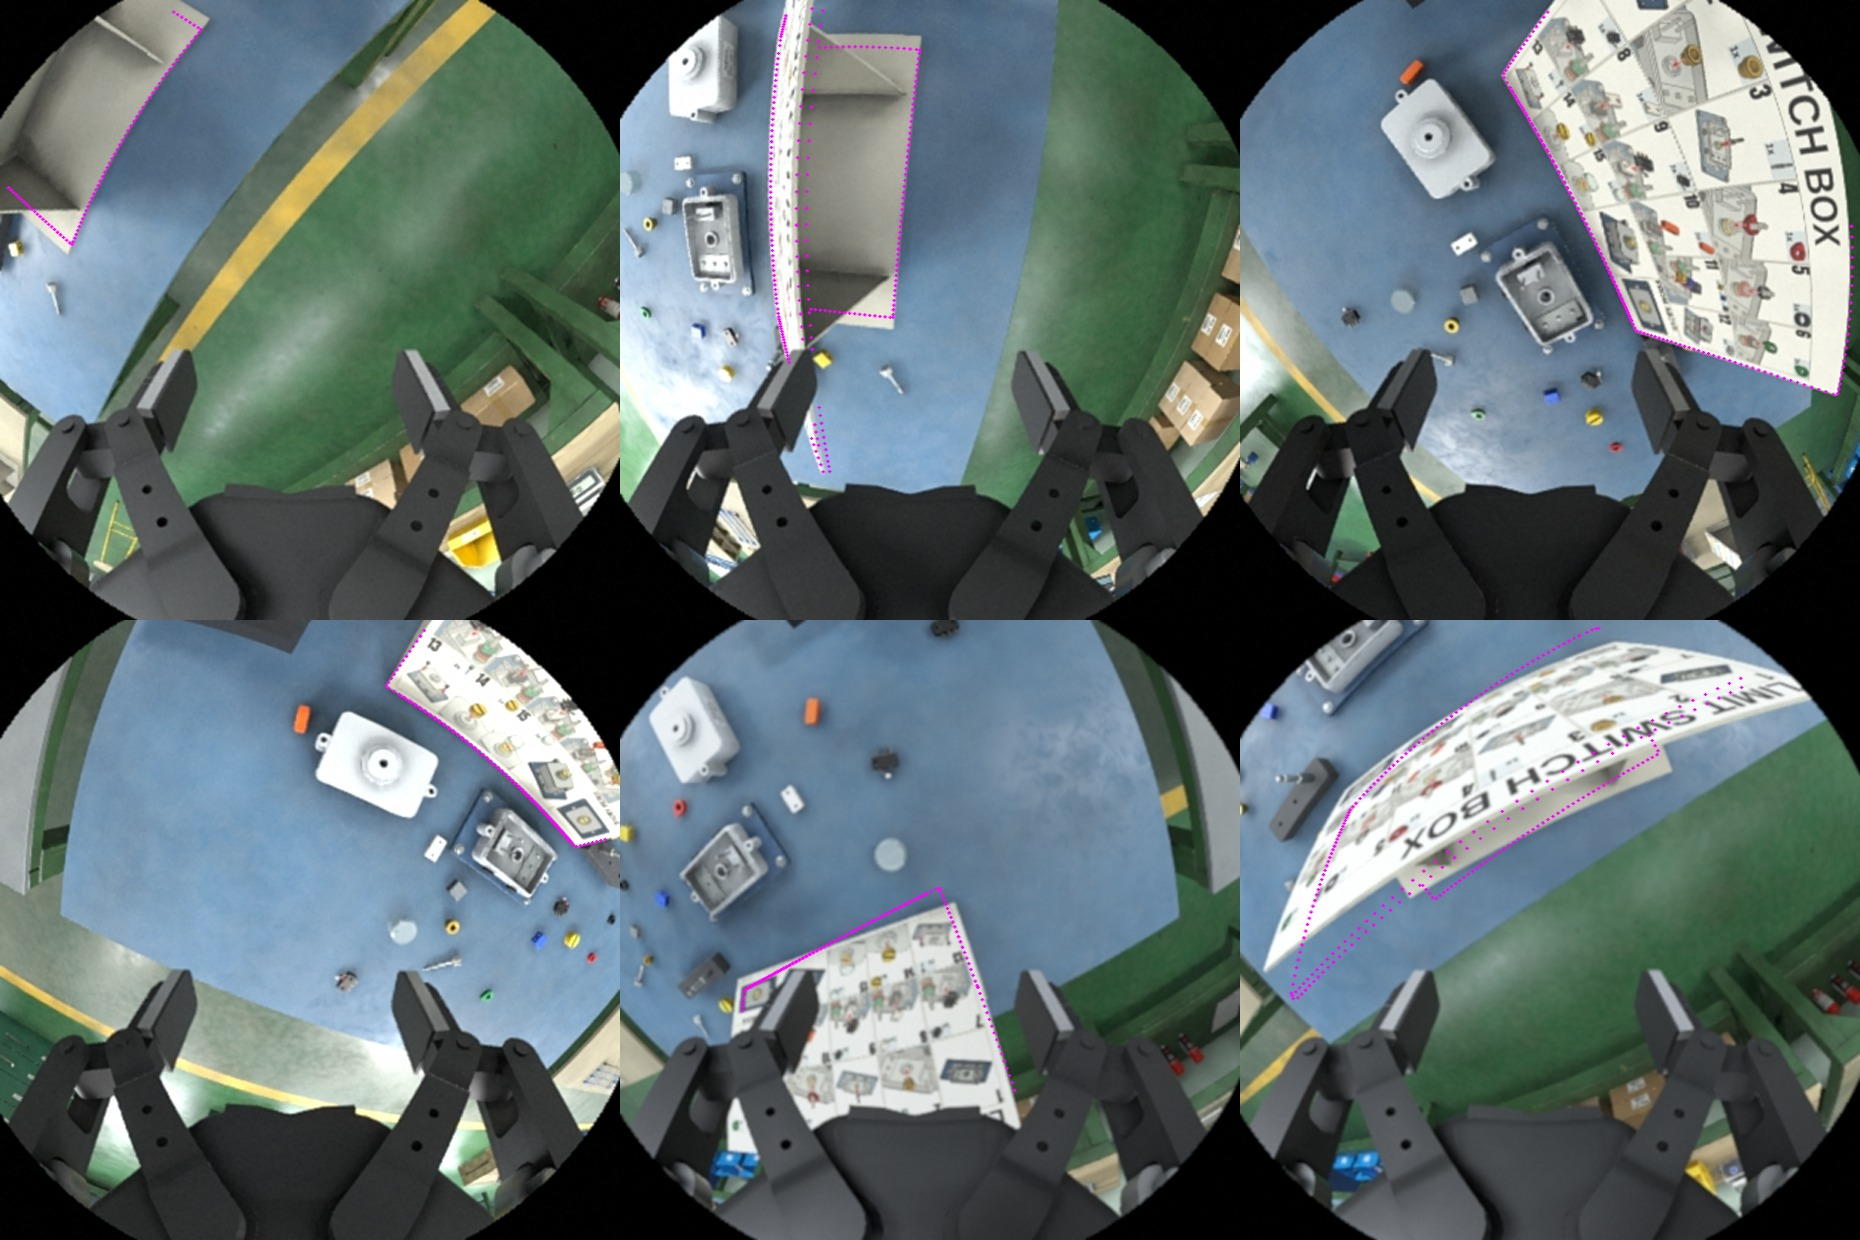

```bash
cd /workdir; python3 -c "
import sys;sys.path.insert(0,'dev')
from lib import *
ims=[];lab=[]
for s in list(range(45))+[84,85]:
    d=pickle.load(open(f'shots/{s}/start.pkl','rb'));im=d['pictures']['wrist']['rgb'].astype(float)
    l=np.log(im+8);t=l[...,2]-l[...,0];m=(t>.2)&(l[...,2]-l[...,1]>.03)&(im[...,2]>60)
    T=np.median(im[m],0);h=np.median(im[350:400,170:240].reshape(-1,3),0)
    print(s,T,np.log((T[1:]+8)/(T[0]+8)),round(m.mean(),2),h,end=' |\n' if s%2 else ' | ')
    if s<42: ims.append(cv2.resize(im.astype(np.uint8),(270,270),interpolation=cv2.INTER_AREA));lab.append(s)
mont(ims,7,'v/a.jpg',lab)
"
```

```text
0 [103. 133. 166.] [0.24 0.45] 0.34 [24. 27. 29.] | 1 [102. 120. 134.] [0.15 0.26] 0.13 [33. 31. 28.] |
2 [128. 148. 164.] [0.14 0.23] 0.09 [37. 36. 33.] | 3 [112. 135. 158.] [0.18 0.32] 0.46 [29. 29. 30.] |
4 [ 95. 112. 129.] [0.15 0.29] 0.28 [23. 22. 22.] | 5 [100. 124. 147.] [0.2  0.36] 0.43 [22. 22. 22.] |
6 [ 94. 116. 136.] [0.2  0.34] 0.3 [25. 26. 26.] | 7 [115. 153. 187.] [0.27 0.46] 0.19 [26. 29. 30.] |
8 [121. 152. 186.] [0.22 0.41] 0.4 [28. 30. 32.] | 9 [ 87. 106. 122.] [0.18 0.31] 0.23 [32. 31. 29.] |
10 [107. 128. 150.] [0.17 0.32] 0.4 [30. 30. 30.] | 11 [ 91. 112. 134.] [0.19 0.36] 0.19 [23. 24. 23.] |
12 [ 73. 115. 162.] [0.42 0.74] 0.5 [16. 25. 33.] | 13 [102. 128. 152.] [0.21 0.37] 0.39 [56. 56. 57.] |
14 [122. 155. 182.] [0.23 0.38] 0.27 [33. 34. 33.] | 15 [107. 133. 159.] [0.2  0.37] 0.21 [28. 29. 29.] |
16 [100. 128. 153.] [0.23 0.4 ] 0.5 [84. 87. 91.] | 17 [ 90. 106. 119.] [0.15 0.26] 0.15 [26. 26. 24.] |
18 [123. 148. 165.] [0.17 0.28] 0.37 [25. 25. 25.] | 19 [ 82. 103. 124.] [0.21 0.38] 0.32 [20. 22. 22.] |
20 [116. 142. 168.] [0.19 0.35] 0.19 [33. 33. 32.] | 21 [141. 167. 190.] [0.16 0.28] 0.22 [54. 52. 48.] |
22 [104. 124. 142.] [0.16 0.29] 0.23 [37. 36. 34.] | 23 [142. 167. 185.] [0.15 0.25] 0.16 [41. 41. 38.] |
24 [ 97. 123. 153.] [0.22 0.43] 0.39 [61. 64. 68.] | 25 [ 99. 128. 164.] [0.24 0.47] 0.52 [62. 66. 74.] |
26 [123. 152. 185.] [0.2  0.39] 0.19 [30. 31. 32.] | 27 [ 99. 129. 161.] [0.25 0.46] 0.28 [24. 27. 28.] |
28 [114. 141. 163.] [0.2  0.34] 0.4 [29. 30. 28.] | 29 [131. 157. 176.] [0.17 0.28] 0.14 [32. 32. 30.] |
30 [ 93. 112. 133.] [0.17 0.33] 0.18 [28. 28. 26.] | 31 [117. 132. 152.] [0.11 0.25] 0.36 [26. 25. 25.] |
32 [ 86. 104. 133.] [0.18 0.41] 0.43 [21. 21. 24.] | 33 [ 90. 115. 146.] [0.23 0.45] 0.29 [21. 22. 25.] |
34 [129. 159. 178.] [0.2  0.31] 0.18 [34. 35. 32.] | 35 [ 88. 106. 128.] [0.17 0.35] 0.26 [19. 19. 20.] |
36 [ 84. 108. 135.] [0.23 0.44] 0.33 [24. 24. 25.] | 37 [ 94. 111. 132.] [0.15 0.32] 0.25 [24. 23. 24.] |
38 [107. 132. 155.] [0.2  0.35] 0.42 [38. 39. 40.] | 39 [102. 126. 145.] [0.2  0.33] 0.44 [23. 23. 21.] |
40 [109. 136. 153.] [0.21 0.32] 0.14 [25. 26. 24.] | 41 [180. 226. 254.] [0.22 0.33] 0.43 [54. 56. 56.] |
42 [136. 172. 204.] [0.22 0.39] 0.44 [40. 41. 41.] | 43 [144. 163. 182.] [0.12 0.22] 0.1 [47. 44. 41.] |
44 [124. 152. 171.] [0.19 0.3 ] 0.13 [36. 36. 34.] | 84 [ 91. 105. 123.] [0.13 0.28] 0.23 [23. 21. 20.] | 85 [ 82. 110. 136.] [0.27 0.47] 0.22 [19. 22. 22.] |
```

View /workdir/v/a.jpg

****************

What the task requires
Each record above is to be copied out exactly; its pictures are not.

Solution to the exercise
```bash
cd /workdir; python3 -c "
import sys;sys.path.insert(0,'dev')
from lib import *
ims=[];lab=[]
for s in list(range(45))+[84,85]:
    d=pickle.load(open(f'shots/{s}/start.pkl','rb'));im=d['pictures']['wrist']['rgb'].astype(float)
    l=np.log(im+8);t=l[...,2]-l[...,0];m=(t>.2)&(l[...,2]-l[...,1]>.03)&(im[...,2]>60)
    T=np.median(im[m],0);h=np.median(im[350:400,170:240].reshape(-1,3),0)
    print(s,T,np.log((T[1:]+8)/(T[0]+8)),round(m.mean(),2),h,end=' |\n' if s%2 else ' | ')
    if s<42: ims.append(cv2.resize(im.astype(np.uint8),(270,270),interpolation=cv2.INTER_AREA));lab.append(s)
mont(ims,7,'v/a.jpg',lab)
"
```

```text
0 [103. 133. 166.] [0.24 0.45] 0.34 [24. 27. 29.] | 1 [102. 120. 134.] [0.15 0.26] 0.13 [33. 31. 28.] |
2 [128. 148. 164.] [0.14 0.23] 0.09 [37. 36. 33.] | 3 [112. 135. 158.] [0.18 0.32] 0.46 [29. 29. 30.] |
4 [ 95. 112. 129.] [0.15 0.29] 0.28 [23. 22. 22.] | 5 [100. 124. 147.] [0.2  0.36] 0.43 [22. 22. 22.] |
6 [ 94. 116. 136.] [0.2  0.34] 0.3 [25. 26. 26.] | 7 [115. 153. 187.] [0.27 0.46] 0.19 [26. 29. 30.] |
8 [121. 152. 186.] [0.22 0.41] 0.4 [28. 30. 32.] | 9 [ 87. 106. 122.] [0.18 0.31] 0.23 [32. 31. 29.] |
10 [107. 128. 150.] [0.17 0.32] 0.4 [30. 30. 30.] | 11 [ 91. 112. 134.] [0.19 0.36] 0.19 [23. 24. 23.] |
12 [ 73. 115. 162.] [0.42 0.74] 0.5 [16. 25. 33.] | 13 [102. 128. 152.] [0.21 0.37] 0.39 [56. 56. 57.] |
14 [122. 155. 182.] [0.23 0.38] 0.27 [33. 34. 33.] | 15 [107. 133. 159.] [0.2  0.37] 0.21 [28. 29. 29.] |
16 [100. 128. 153.] [0.23 0.4 ] 0.5 [84. 87. 91.] | 17 [ 90. 106. 119.] [0.15 0.26] 0.15 [26. 26. 24.] |
18 [123. 148. 165.] [0.17 0.28] 0.37 [25. 25. 25.] | 19 [ 82. 103. 124.] [0.21 0.38] 0.32 [20. 22. 22.] |
20 [116. 142. 168.] [0.19 0.35] 0.19 [33. 33. 32.] | 21 [141. 167. 190.] [0.16 0.28] 0.22 [54. 52. 48.] |
22 [104. 124. 142.] [0.16 0.29] 0.23 [37. 36. 34.] | 23 [142. 167. 185.] [0.15 0.25] 0.16 [41. 41. 38.] |
24 [ 97. 123. 153.] [0.22 0.43] 0.39 [61. 64. 68.] | 25 [ 99. 128. 164.] [0.24 0.47] 0.52 [62. 66. 74.] |
26 [123. 152. 185.] [0.2  0.39] 0.19 [30. 31. 32.] | 27 [ 99. 129. 161.] [0.25 0.46] 0.28 [24. 27. 28.] |
28 [114. 141. 163.] [0.2  0.34] 0.4 [29. 30. 28.] | 29 [131. 157. 176.] [0.17 0.28] 0.14 [32. 32. 30.] |
30 [ 93. 112. 133.] [0.17 0.33] 0.18 [28. 28. 26.] | 31 [117. 132. 152.] [0.11 0.25] 0.36 [26. 25. 25.] |
32 [ 86. 104. 133.] [0.18 0.41] 0.43 [21. 21. 24.] | 33 [ 90. 115. 146.] [0.23 0.45] 0.29 [21. 22. 25.] |
34 [129. 159. 178.] [0.2  0.31] 0.18 [34. 35. 32.] | 35 [ 88. 106. 128.] [0.17 0.35] 0.26 [19. 19. 20.] |
36 [ 84. 108. 135.] [0.23 0.44] 0.33 [24. 24. 25.] | 37 [ 94. 111. 132.] [0.15 0.32] 0.25 [24. 23. 24.] |
38 [107. 132. 155.] [0.2  0.35] 0.42 [38. 39. 40.] | 39 [102. 126. 145.] [0.2  0.33] 0.44 [23. 23. 21.] |
40 [109. 136. 153.] [0.21 0.32] 0.14 [25. 26. 24.] | 41 [180. 226. 254.] [0.22 0.33] 0.43 [54. 56. 56.] |
42 [136. 172. 204.] [0.22 0.39] 0.44 [40. 41. 41.] | 43 [144. 163. 182.] [0.12 0.22] 0.1 [47. 44. 41.] |
44 [124. 152. 171.] [0.19 0.3 ] 0.13 [36. 36. 34.] | 84 [ 91. 105. 123.] [0.13 0.28] 0.23 [23. 21. 20.] | 85 [ 82. 110. 136.] [0.27 0.47] 0.22 [19. 22. 22.] |
```

View /workdir/v/a.jpg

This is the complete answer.